The organization’s armed militants were also responsible for the military coup in Gaza on June 14, 2007. By then, they no longer needed to attack Israelis to wreak their revenge on Fatah and its supporters. They shot them in the back and in the kneecaps instead, and threw them off the roofs of the city’s tallest buildings. With that, they seized control of the Gaza Strip and assumed responsibility for the 1.5 million people who lived there. Hamas insisted on using force in its attempt to prove that it was capable of sustaining Gaza, but its actions actually brought disaster on Gaza residents instead. Seven years have passed since then, and we have seen blood, we have seen sweat and we have seen plenty of tears. It has been seven years of hatred, violence and privation. For seven years, the people of Gaza have lived without hope for a brighter future.

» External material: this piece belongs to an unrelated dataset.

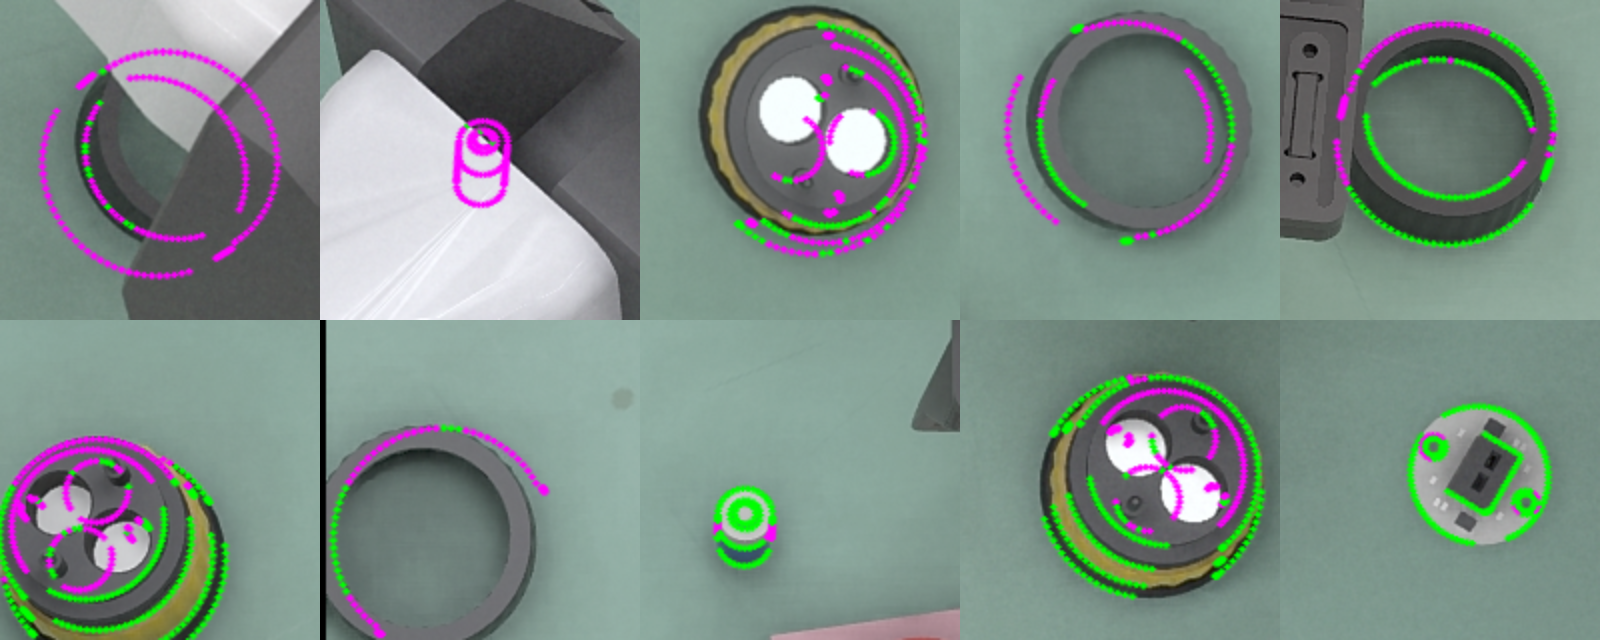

The proper response to anyone who claims that Hamas fought Israel throughout all these years just to get the siege of Gaza lifted is: It brought this siege on its own people, on the day that it launched its violent coup.

Bassem Eid of East Jerusalem is a researcher for the B’Tselem human rights organization, who has spent the past 26 years toiling staunchly on behalf of the organization. In an anguished note to his people this week, he wrote, “Hamas has never been interested in liberating the Palestinian people from occupation.” But then he added, “And Israel will never be able to destroy the Hamas infrastructure. Only we, the Palestinian people, can dismantle it.” Only then can we go back to talking about peace. Maybe.